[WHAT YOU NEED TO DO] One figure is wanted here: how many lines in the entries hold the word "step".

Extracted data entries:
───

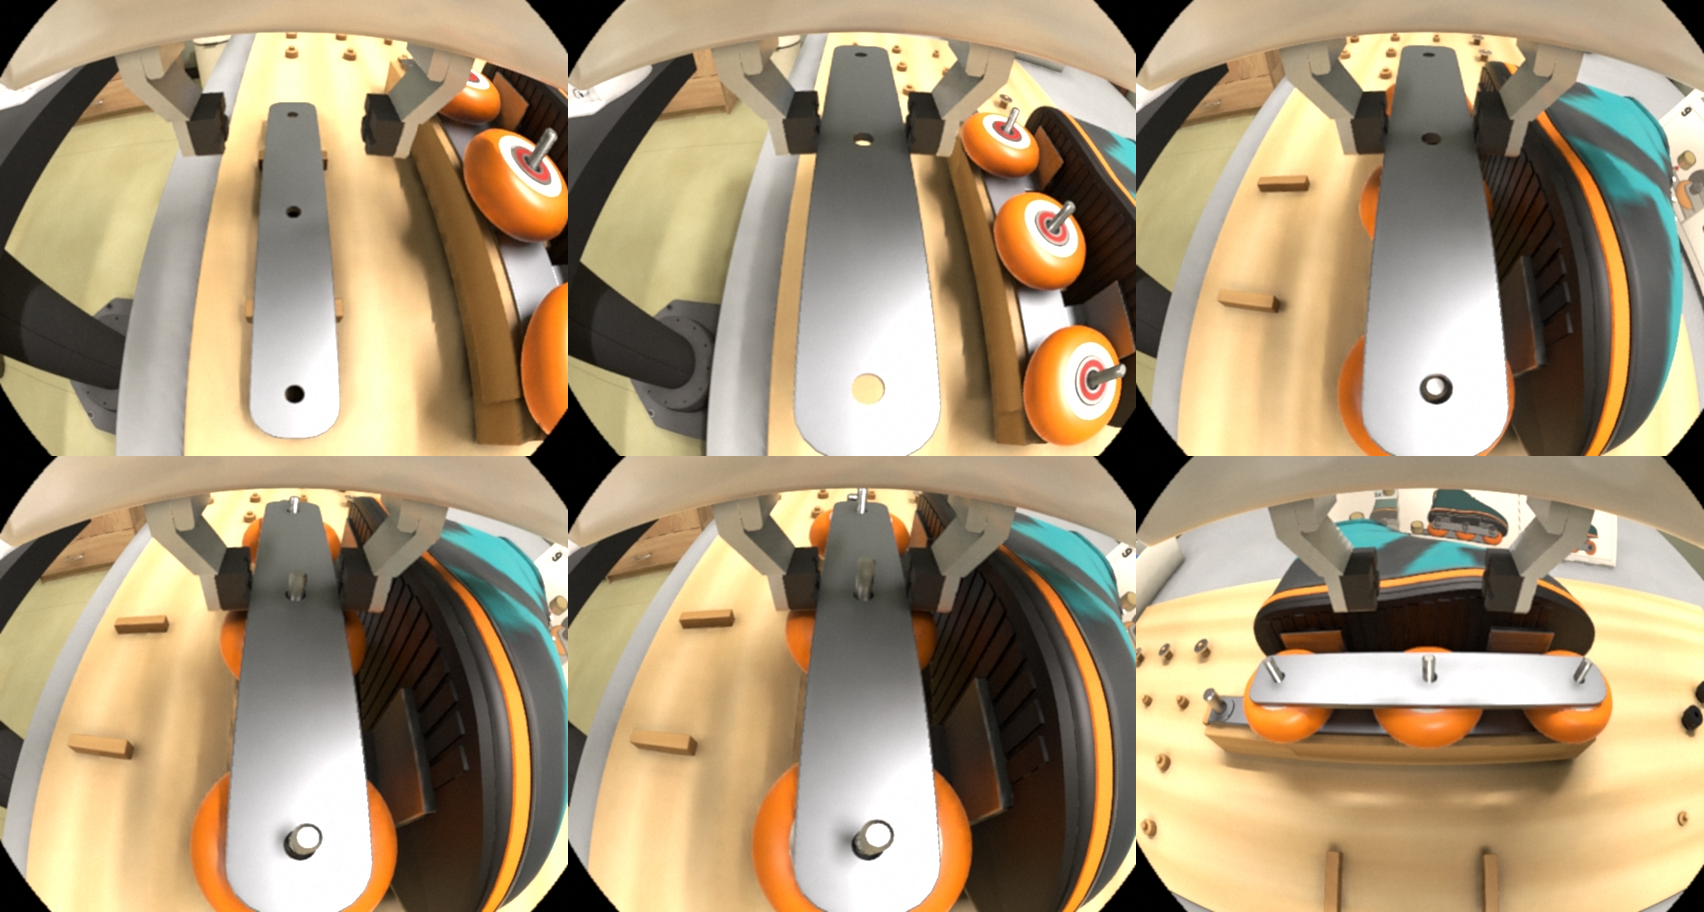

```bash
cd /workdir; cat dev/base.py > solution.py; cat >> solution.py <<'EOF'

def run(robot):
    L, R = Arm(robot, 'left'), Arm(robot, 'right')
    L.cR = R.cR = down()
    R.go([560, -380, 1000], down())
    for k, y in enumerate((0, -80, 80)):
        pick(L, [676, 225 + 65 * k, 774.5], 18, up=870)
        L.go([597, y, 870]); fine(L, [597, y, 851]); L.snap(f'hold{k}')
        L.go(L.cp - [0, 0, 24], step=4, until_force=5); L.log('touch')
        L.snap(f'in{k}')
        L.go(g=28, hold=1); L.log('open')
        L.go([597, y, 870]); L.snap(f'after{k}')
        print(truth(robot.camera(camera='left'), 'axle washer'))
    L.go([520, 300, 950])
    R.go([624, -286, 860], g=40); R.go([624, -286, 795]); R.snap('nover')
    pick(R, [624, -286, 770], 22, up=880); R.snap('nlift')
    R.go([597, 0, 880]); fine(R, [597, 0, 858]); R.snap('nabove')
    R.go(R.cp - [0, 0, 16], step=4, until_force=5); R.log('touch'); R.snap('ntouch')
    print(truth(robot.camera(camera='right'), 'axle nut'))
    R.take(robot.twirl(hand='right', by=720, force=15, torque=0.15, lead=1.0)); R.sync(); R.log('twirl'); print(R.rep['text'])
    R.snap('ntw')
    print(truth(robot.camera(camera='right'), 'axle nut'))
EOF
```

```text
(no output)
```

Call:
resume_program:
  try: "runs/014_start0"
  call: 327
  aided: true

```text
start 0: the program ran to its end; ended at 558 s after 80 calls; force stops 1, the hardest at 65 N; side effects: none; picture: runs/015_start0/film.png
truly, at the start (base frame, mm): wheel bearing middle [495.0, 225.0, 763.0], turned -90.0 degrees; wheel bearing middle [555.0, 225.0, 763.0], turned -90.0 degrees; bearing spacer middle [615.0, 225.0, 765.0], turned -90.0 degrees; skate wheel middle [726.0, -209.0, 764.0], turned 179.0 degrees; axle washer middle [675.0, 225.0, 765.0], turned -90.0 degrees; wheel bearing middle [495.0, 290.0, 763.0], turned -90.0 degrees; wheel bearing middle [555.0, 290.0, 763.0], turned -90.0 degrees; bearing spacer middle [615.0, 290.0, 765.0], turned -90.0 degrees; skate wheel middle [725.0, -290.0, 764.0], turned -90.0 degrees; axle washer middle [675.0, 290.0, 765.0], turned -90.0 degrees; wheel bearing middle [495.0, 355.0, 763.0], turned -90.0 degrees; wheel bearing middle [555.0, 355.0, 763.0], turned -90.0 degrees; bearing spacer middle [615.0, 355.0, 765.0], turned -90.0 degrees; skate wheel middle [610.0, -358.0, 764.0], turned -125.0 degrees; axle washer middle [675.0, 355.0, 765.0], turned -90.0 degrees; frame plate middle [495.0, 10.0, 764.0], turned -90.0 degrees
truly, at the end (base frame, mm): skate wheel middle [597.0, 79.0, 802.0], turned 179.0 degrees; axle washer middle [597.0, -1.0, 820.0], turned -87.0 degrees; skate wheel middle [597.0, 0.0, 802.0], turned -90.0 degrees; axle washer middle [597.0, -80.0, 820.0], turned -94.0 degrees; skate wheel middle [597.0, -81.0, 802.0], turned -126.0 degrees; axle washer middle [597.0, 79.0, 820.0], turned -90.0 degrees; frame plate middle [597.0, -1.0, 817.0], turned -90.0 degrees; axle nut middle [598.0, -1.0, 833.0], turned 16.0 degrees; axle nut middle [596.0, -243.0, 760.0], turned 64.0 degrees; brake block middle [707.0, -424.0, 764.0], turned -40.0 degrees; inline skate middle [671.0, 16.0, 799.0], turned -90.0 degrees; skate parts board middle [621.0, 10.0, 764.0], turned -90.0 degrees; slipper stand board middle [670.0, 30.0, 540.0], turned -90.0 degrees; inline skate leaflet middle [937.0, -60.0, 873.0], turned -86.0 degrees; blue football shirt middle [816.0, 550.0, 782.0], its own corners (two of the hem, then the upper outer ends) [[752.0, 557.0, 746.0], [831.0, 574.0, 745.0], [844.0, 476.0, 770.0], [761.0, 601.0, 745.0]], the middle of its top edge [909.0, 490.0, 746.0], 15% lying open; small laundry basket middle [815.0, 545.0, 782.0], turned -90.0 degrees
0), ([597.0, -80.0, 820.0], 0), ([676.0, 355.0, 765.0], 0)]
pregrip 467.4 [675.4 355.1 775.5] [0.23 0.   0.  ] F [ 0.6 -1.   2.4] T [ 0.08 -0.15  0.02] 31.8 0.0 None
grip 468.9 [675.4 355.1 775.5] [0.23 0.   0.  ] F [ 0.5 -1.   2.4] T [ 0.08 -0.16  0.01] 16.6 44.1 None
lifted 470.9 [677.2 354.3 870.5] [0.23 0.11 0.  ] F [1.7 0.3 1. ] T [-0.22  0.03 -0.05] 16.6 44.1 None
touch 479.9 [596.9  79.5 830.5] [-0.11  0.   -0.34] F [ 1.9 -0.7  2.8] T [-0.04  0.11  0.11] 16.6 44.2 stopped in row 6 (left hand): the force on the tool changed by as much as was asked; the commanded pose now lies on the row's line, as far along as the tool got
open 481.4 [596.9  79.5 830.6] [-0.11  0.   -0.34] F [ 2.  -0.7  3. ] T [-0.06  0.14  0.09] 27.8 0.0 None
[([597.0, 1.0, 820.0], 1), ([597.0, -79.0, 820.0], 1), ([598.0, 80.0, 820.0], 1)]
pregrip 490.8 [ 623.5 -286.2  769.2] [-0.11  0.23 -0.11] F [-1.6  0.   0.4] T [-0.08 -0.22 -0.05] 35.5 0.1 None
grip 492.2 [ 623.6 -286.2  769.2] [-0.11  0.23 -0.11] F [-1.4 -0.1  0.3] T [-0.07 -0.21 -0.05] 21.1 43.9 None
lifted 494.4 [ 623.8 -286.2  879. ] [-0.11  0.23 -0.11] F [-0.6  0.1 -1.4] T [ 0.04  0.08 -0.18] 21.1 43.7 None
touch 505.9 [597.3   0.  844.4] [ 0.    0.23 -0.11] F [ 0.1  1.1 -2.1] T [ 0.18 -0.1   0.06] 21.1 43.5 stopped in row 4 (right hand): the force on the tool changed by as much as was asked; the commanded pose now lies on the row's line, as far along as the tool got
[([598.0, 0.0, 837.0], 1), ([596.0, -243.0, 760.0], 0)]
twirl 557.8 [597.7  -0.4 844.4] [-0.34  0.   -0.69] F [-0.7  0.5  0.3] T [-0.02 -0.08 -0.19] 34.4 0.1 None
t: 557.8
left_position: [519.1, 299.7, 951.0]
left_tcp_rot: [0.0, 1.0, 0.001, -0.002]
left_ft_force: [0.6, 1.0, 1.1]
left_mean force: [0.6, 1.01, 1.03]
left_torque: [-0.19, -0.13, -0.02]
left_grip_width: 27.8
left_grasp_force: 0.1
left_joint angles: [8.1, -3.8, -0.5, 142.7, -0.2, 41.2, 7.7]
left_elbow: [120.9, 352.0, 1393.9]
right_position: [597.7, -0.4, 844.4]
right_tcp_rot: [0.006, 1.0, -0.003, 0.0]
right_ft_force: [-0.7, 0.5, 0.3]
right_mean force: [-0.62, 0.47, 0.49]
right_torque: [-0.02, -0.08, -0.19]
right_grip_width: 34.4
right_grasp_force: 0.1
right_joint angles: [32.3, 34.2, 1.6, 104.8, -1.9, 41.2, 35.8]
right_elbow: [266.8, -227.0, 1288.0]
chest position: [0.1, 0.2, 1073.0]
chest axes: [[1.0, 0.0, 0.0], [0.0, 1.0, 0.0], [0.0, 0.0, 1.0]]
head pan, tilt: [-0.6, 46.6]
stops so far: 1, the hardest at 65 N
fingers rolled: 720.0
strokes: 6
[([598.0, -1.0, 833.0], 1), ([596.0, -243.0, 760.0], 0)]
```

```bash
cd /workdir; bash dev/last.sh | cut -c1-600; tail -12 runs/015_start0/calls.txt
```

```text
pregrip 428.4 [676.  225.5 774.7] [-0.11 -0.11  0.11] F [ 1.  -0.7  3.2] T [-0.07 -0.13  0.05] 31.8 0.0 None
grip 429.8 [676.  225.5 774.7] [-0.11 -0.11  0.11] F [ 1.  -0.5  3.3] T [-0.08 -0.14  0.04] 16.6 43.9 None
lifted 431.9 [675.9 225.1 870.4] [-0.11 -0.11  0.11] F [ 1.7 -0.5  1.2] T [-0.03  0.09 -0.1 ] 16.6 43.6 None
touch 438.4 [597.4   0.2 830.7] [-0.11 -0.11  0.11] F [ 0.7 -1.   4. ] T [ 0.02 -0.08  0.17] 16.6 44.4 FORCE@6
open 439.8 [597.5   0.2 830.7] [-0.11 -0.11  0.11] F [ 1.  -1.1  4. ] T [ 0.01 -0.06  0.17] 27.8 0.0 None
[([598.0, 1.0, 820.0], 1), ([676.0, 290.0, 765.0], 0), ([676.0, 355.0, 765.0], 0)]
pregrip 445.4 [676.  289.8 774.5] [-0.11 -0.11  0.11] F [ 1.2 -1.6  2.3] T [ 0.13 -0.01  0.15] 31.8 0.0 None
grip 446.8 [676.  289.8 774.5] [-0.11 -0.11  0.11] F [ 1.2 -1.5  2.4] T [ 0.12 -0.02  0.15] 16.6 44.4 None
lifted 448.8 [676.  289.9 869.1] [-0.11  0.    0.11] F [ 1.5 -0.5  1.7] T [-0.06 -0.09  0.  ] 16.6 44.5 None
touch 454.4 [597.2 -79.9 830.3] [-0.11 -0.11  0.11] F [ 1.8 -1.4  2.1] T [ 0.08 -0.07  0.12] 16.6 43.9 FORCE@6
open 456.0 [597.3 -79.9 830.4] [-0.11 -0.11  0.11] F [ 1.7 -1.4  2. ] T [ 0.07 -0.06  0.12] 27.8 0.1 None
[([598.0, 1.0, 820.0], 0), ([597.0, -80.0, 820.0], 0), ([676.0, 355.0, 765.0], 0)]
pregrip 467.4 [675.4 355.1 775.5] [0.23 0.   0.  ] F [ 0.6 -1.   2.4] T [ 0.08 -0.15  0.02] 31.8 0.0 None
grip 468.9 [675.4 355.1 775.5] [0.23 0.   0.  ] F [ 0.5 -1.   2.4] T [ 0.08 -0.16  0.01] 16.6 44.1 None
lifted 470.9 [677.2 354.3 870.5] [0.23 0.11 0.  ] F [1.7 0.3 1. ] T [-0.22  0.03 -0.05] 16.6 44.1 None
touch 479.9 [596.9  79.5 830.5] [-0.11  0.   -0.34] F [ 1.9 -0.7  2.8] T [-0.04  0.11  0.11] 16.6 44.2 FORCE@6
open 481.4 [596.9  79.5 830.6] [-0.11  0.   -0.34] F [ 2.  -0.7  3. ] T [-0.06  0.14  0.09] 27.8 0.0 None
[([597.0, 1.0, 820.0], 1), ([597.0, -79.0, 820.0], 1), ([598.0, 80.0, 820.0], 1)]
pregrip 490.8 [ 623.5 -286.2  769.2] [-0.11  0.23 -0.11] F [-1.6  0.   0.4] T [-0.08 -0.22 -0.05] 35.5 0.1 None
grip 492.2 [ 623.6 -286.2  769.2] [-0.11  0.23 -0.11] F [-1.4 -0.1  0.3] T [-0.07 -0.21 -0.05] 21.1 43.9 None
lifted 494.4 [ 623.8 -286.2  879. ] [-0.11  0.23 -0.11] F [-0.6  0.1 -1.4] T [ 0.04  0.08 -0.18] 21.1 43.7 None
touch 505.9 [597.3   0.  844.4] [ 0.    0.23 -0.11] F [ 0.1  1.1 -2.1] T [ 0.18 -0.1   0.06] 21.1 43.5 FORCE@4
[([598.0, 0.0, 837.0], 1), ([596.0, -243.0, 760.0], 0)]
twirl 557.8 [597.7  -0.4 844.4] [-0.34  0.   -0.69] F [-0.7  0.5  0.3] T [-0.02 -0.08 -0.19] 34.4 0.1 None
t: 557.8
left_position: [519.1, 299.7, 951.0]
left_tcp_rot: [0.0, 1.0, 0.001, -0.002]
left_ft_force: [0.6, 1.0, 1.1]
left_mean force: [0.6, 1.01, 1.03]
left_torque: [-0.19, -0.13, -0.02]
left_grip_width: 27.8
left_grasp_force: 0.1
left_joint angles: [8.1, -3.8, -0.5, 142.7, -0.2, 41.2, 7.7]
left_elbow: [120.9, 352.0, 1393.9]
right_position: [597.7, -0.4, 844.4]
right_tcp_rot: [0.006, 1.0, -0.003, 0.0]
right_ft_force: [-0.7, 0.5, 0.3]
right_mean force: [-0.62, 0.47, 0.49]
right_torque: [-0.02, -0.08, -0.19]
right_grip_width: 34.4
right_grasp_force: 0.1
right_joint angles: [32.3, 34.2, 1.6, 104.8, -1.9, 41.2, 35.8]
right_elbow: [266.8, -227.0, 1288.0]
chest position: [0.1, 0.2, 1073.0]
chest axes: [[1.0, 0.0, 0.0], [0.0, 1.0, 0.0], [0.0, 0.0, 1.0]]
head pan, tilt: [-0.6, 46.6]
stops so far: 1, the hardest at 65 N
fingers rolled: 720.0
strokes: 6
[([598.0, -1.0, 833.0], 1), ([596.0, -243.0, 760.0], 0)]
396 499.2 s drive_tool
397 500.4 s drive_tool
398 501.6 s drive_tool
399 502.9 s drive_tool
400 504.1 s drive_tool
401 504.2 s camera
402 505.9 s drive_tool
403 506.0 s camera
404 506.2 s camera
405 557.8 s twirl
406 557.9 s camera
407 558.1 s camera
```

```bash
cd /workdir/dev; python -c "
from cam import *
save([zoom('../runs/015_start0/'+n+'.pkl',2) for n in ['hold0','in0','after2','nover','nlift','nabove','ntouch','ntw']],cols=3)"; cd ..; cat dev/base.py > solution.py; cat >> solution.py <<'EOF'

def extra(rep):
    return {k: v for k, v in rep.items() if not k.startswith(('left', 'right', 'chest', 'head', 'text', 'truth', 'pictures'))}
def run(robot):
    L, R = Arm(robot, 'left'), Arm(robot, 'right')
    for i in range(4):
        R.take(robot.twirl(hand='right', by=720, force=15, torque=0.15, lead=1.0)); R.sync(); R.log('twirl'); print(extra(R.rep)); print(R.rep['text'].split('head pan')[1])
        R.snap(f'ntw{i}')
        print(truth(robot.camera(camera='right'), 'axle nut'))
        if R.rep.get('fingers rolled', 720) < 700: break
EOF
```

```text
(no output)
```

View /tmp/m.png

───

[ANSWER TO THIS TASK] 2